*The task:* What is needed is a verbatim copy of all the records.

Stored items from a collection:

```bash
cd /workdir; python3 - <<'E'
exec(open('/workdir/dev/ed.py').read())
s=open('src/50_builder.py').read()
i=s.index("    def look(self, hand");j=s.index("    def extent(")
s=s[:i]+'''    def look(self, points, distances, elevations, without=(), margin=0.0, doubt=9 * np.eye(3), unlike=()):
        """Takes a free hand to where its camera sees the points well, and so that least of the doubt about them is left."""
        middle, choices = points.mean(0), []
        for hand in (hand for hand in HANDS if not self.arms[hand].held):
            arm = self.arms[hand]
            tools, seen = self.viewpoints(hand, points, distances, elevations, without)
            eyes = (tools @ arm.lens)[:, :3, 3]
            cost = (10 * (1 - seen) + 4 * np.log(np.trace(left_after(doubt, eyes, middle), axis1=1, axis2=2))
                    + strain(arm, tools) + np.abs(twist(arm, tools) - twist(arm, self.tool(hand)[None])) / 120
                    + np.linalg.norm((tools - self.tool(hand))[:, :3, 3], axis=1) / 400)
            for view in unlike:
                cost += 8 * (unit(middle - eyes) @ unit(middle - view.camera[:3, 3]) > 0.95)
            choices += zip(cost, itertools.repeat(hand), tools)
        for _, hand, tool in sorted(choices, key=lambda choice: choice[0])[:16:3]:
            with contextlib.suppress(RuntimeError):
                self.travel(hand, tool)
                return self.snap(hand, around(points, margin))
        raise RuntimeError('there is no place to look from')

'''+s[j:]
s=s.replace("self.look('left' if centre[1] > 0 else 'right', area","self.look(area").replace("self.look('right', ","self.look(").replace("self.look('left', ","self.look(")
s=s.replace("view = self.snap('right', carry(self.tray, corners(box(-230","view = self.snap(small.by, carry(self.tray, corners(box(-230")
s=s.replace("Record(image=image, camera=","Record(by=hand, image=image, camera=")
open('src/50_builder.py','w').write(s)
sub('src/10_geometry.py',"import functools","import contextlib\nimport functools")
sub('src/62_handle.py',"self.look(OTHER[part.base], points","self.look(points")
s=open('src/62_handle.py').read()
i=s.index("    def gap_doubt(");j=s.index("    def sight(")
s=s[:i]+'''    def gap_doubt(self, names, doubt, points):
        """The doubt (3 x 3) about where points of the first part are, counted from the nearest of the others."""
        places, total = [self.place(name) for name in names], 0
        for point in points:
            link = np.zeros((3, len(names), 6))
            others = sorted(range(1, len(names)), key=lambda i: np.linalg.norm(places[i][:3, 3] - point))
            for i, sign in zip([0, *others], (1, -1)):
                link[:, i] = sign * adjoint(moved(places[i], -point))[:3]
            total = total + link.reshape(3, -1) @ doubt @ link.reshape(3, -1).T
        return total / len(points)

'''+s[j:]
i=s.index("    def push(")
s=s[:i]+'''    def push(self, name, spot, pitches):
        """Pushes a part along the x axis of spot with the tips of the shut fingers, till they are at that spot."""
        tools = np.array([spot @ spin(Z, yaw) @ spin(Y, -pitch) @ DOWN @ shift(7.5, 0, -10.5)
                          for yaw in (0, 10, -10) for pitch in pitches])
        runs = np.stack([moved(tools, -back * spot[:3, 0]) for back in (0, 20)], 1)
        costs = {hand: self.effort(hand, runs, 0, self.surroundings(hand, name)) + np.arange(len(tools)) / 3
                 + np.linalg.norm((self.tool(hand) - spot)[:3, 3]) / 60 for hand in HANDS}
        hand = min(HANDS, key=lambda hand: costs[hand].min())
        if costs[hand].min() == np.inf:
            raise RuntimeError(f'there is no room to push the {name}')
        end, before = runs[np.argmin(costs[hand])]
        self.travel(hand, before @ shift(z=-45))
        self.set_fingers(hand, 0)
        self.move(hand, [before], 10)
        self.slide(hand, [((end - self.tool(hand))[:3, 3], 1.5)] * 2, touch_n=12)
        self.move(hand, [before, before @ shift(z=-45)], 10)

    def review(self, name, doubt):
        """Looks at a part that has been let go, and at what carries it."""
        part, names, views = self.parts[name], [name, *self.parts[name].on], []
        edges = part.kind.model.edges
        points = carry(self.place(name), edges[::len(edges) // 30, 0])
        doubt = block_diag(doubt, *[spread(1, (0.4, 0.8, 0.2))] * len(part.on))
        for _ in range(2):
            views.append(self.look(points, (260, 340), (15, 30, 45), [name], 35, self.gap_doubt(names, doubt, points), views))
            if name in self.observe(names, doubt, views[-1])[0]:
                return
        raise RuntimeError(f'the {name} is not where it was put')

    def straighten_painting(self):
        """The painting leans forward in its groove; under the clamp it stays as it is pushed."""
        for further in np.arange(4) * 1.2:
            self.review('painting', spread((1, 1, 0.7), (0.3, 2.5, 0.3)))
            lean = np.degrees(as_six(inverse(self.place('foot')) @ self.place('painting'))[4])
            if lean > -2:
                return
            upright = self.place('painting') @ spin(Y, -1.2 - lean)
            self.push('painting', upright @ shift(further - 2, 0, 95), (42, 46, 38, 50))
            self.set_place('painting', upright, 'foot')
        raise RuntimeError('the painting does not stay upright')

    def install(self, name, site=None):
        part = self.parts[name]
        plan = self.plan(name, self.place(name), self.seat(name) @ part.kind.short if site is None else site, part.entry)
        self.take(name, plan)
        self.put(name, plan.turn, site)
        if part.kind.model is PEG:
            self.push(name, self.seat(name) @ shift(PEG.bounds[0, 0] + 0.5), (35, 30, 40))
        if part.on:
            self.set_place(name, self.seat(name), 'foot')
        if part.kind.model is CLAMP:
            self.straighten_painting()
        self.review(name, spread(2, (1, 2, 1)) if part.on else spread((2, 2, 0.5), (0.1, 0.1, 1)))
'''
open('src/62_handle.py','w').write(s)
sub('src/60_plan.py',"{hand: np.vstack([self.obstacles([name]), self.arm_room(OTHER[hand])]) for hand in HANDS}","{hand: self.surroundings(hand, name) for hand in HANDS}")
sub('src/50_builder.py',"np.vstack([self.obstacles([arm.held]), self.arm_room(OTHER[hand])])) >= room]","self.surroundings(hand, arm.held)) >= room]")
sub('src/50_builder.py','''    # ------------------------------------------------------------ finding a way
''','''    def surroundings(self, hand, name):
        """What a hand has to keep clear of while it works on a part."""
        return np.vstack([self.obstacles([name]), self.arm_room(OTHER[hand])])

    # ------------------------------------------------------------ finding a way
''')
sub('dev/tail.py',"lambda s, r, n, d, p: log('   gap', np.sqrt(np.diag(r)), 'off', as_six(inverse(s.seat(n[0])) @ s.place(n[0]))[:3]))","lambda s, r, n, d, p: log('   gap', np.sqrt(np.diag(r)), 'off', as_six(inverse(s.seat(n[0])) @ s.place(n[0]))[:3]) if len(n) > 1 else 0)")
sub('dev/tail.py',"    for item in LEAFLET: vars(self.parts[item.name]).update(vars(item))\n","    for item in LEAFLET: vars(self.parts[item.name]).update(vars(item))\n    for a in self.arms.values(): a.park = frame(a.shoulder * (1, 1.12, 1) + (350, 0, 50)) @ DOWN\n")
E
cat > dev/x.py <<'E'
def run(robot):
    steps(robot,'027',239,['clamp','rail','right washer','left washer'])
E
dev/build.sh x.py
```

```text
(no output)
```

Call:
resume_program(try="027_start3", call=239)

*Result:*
```bash
cd /workdir; python3 - <<'E'
exec(open('/workdir/dev/ed.py').read())
s=open('src/50_builder.py').read()
i=s.index("    def look(self, hand");j=s.index("    def extent(")
s=s[:i]+'''    def look(self, points, distances, elevations, without=(), margin=0.0, doubt=9 * np.eye(3), unlike=()):
        """Takes a free hand to where its camera sees the points well, and so that least of the doubt about them is left."""
        middle, choices = points.mean(0), []
        for hand in (hand for hand in HANDS if not self.arms[hand].held):
            arm = self.arms[hand]
            tools, seen = self.viewpoints(hand, points, distances, elevations, without)
            eyes = (tools @ arm.lens)[:, :3, 3]
            cost = (10 * (1 - seen) + 4 * np.log(np.trace(left_after(doubt, eyes, middle), axis1=1, axis2=2))
                    + strain(arm, tools) + np.abs(twist(arm, tools) - twist(arm, self.tool(hand)[None])) / 120
                    + np.linalg.norm((tools - self.tool(hand))[:, :3, 3], axis=1) / 400)
            for view in unlike:
                cost += 8 * (unit(middle - eyes) @ unit(middle - view.camera[:3, 3]) > 0.95)
            choices += zip(cost, itertools.repeat(hand), tools)
        for _, hand, tool in sorted(choices, key=lambda choice: choice[0])[:16:3]:
            with contextlib.suppress(RuntimeError):
                self.travel(hand, tool)
                return self.snap(hand, around(points, margin))
        raise RuntimeError('there is no place to look from')

'''+s[j:]
s=s.replace("self.look('left' if centre[1] > 0 else 'right', area","self.look(area").replace("self.look('right', ","self.look(").replace("self.look('left', ","self.look(")
s=s.replace("view = self.snap('right', carry(self.tray, corners(box(-230","view = self.snap(small.by, carry(self.tray, corners(box(-230")
s=s.replace("Record(image=image, camera=","Record(by=hand, image=image, camera=")
open('src/50_builder.py','w').write(s)
sub('src/10_geometry.py',"import functools","import contextlib\nimport functools")
sub('src/62_handle.py',"self.look(OTHER[part.base], points","self.look(points")
s=open('src/62_handle.py').read()
i=s.index("    def gap_doubt(");j=s.index("    def sight(")
s=s[:i]+'''    def gap_doubt(self, names, doubt, points):
        """The doubt (3 x 3) about where points of the first part are, counted from the nearest of the others."""
        places, total = [self.place(name) for name in names], 0
        for point in points:
            link = np.zeros((3, len(names), 6))
            others = sorted(range(1, len(names)), key=lambda i: np.linalg.norm(places[i][:3, 3] - point))
            for i, sign in zip([0, *others], (1, -1)):
                link[:, i] = sign * adjoint(moved(places[i], -point))[:3]
            total = total + link.reshape(3, -1) @ doubt @ link.reshape(3, -1).T
        return total / len(points)

'''+s[j:]
i=s.index("    def push(")
s=s[:i]+'''    def push(self, name, spot, pitches):
        """Pushes a part along the x axis of spot with the tips of the shut fingers, till they are at that spot."""
        tools = np.array([spot @ spin(Z, yaw) @ spin(Y, -pitch) @ DOWN @ shift(7.5, 0, -10.5)
                          for yaw in (0, 10, -10) for pitch in pitches])
        runs = np.stack([moved(tools, -back * spot[:3, 0]) for back in (0, 20)], 1)
        costs = {hand: self.effort(hand, runs, 0, self.surroundings(hand, name)) + np.arange(len(tools)) / 3
                 + np.linalg.norm((self.tool(hand) - spot)[:3, 3]) / 60 for hand in HANDS}
        hand = min(HANDS, key=lambda hand: costs[hand].min())
        if costs[hand].min() == np.inf:
            raise RuntimeError(f'there is no room to push the {name}')
        end, before = runs[np.argmin(costs[hand])]
        self.travel(hand, before @ shift(z=-45))
        self.set_fingers(hand, 0)
        self.move(hand, [before], 10)
        self.slide(hand, [((end - self.tool(hand))[:3, 3], 1.5)] * 2, touch_n=12)
        self.move(hand, [before, before @ shift(z=-45)], 10)

    def review(self, name, doubt):
        """Looks at a part that has been let go, and at what carries it."""
        part, names, views = self.parts[name], [name, *self.parts[name].on], []
        edges = part.kind.model.edges
        points = carry(self.place(name), edges[::len(edges) // 30, 0])
        doubt = block_diag(doubt, *[spread(1, (0.4, 0.8, 0.2))] * len(part.on))
        for _ in range(2):
            views.append(self.look(points, (260, 340), (15, 30, 45), [name], 35, self.gap_doubt(names, doubt, points), views))
            if name in self.observe(names, doubt, views[-1])[0]:
                return
        raise RuntimeError(f'the {name} is not where it was put')

    def straighten_painting(self):
        """The painting leans forward in its groove; under the clamp it stays as it is pushed."""
        for further in np.arange(4) * 1.2:
            self.review('painting', spread((1, 1, 0.7), (0.3, 2.5, 0.3)))
            lean = np.degrees(as_six(inverse(self.place('foot')) @ self.place('painting'))[4])
            if lean > -2:
                return
            upright = self.place('painting') @ spin(Y, -1.2 - lean)
            self.push('painting', upright @ shift(further - 2, 0, 95), (42, 46, 38, 50))
            self.set_place('painting', upright, 'foot')
        raise RuntimeError('the painting does not stay upright')

    def install(self, name, site=None):
        part = self.parts[name]
        plan = self.plan(name, self.place(name), self.seat(name) @ part.kind.short if site is None else site, part.entry)
        self.take(name, plan)
        self.put(name, plan.turn, site)
        if part.kind.model is PEG:
            self.push(name, self.seat(name) @ shift(PEG.bounds[0, 0] + 0.5), (35, 30, 40))
        if part.on:
            self.set_place(name, self.seat(name), 'foot')
        if part.kind.model is CLAMP:
            self.straighten_painting()
        self.review(name, spread(2, (1, 2, 1)) if part.on else spread((2, 2, 0.5), (0.1, 0.1, 1)))
'''
open('src/62_handle.py','w').write(s)
sub('src/60_plan.py',"{hand: np.vstack([self.obstacles([name]), self.arm_room(OTHER[hand])]) for hand in HANDS}","{hand: self.surroundings(hand, name) for hand in HANDS}")
sub('src/50_builder.py',"np.vstack([self.obstacles([arm.held]), self.arm_room(OTHER[hand])])) >= room]","self.surroundings(hand, arm.held)) >= room]")
sub('src/50_builder.py','''    # ------------------------------------------------------------ finding a way
''','''    def surroundings(self, hand, name):
        """What a hand has to keep clear of while it works on a part."""
        return np.vstack([self.obstacles([name]), self.arm_room(OTHER[hand])])

    # ------------------------------------------------------------ finding a way
''')
sub('dev/tail.py',"lambda s, r, n, d, p: log('   gap', np.sqrt(np.diag(r)), 'off', as_six(inverse(s.seat(n[0])) @ s.place(n[0]))[:3]))","lambda s, r, n, d, p: log('   gap', np.sqrt(np.diag(r)), 'off', as_six(inverse(s.seat(n[0])) @ s.place(n[0]))[:3]) if len(n) > 1 else 0)")
sub('dev/tail.py',"    for item in LEAFLET: vars(self.parts[item.name]).update(vars(item))\n","    for item in LEAFLET: vars(self.parts[item.name]).update(vars(item))\n    for a in self.arms.values(): a.park = frame(a.shoulder * (1, 1.12, 1) + (350, 0, 50)) @ DOWN\n")
E
cat > dev/x.py <<'E'
def run(robot):
    steps(robot,'027',239,['clamp','rail','right washer','left washer'])
E
dev/build.sh x.py
```

```text
(no output)
```

Call:
resume_program(try="027_start3", call=239)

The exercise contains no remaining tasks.